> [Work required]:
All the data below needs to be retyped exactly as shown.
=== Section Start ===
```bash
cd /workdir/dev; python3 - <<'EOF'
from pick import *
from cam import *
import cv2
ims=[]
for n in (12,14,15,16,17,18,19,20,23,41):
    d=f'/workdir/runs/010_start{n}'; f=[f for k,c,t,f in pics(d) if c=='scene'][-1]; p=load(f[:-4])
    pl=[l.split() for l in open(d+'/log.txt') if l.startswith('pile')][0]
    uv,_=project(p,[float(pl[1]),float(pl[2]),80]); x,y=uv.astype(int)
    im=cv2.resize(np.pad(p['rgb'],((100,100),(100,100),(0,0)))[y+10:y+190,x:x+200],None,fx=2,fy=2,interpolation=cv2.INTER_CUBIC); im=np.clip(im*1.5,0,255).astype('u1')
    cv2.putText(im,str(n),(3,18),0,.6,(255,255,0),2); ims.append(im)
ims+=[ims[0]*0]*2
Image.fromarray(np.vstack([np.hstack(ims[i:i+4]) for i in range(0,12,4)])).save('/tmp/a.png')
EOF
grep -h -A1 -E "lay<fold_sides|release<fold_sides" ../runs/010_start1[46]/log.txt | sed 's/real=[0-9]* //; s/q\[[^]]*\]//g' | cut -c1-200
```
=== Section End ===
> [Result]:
```bash
cd /workdir/dev; python3 - <<'EOF'
from pick import *
from cam import *
import cv2
ims=[]
for n in (12,14,15,16,17,18,19,20,23,41):
    d=f'/workdir/runs/010_start{n}'; f=[f for k,c,t,f in pics(d) if c=='scene'][-1]; p=load(f[:-4])
    pl=[l.split() for l in open(d+'/log.txt') if l.startswith('pile')][0]
    uv,_=project(p,[float(pl[1]),float(pl[2]),80]); x,y=uv.astype(int)
    im=cv2.resize(np.pad(p['rgb'],((100,100),(100,100),(0,0)))[y+10:y+190,x:x+200],None,fx=2,fy=2,interpolation=cv2.INTER_CUBIC); im=np.clip(im*1.5,0,255).astype('u1')
    cv2.putText(im,str(n),(3,18),0,.6,(255,255,0),2); ims.append(im)
ims+=[ims[0]*0]*2
Image.fromarray(np.vstack([np.hstack(ims[i:i+4]) for i in range(0,12,4)])).save('/tmp/a.png')
EOF
grep -h -A1 -E "lay<fold_sides|release<fold_sides" ../runs/010_start1[46]/log.txt | sed 's/real=[0-9]* //; s/q\[[^]]*\]//g' | cut -c1-200
```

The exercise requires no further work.